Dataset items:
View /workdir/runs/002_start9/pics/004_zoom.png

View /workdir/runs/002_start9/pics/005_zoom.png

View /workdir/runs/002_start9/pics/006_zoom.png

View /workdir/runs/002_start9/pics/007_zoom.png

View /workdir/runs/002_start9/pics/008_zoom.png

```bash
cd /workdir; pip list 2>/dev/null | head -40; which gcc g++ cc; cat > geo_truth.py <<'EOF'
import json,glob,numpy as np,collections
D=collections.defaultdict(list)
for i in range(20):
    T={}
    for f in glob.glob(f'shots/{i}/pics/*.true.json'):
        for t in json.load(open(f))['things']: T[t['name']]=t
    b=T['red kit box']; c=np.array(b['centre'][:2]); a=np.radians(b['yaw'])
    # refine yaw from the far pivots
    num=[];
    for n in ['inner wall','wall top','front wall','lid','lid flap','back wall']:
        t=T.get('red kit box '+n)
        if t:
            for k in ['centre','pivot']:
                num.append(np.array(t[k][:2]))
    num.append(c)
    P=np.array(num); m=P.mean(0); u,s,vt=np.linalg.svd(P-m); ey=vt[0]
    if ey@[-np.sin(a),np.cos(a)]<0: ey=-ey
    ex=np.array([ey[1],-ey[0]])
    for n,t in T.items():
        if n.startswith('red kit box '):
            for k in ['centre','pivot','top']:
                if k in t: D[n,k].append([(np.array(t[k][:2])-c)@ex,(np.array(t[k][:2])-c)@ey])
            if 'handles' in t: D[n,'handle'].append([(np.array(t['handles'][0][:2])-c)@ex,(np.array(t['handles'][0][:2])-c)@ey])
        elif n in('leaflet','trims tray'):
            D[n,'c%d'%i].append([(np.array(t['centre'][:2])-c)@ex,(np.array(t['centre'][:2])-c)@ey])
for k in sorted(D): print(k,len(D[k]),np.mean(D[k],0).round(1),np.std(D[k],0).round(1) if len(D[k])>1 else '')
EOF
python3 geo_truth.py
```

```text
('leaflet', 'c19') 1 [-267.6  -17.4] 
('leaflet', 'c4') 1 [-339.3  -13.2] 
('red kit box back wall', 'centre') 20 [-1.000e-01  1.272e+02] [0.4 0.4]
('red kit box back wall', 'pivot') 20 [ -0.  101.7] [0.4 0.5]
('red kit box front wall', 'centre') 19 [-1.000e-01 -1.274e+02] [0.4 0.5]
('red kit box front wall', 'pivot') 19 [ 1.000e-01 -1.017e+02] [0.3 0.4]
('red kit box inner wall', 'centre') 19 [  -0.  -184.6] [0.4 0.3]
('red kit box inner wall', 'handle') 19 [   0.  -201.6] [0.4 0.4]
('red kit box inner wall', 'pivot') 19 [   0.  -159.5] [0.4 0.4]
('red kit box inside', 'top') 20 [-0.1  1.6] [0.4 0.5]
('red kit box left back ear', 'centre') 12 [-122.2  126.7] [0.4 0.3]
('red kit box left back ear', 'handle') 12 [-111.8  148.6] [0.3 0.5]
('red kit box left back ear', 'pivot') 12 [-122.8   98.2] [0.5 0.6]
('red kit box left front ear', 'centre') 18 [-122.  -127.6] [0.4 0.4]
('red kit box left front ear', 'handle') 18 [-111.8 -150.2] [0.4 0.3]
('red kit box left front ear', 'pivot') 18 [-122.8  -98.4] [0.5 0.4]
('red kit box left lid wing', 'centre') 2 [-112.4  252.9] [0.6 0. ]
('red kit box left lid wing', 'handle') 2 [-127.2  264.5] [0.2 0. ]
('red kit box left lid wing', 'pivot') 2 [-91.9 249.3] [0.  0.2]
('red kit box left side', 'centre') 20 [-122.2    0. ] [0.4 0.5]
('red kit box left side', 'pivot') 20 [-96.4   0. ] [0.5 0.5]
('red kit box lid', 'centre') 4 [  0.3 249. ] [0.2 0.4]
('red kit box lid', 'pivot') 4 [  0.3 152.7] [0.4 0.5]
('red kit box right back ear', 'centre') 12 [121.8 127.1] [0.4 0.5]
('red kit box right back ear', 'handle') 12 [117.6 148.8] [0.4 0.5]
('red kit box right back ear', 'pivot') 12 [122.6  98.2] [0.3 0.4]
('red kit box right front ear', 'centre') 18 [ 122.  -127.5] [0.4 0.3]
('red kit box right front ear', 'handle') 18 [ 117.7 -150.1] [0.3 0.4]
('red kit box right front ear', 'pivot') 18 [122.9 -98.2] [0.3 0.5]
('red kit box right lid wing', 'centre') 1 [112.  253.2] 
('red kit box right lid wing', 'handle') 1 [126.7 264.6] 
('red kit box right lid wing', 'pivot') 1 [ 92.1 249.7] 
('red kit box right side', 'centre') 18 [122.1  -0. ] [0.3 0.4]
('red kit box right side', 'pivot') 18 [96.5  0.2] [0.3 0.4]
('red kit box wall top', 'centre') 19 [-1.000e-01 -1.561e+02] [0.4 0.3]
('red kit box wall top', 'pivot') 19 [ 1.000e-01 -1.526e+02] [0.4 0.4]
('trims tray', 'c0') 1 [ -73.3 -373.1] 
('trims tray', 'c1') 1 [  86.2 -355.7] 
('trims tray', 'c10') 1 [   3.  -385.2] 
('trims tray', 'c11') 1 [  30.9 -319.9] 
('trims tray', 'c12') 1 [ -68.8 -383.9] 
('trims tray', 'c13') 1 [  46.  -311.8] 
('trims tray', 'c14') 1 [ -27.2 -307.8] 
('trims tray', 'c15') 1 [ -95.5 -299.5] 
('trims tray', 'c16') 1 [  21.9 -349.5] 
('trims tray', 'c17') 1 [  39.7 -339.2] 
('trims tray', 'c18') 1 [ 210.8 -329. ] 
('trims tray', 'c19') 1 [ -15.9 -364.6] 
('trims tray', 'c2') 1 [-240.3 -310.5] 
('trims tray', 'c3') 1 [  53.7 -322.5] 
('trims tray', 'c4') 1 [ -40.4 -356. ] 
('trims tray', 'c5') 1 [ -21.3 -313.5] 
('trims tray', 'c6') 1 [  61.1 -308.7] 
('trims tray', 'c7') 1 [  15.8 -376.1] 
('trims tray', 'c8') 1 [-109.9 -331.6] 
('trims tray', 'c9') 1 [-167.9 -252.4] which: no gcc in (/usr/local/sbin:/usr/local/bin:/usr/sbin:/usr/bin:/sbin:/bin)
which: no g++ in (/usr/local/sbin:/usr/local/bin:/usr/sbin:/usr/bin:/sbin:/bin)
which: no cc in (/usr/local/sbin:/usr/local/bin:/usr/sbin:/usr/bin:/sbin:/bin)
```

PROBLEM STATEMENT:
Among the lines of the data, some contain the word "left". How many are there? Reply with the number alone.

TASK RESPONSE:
11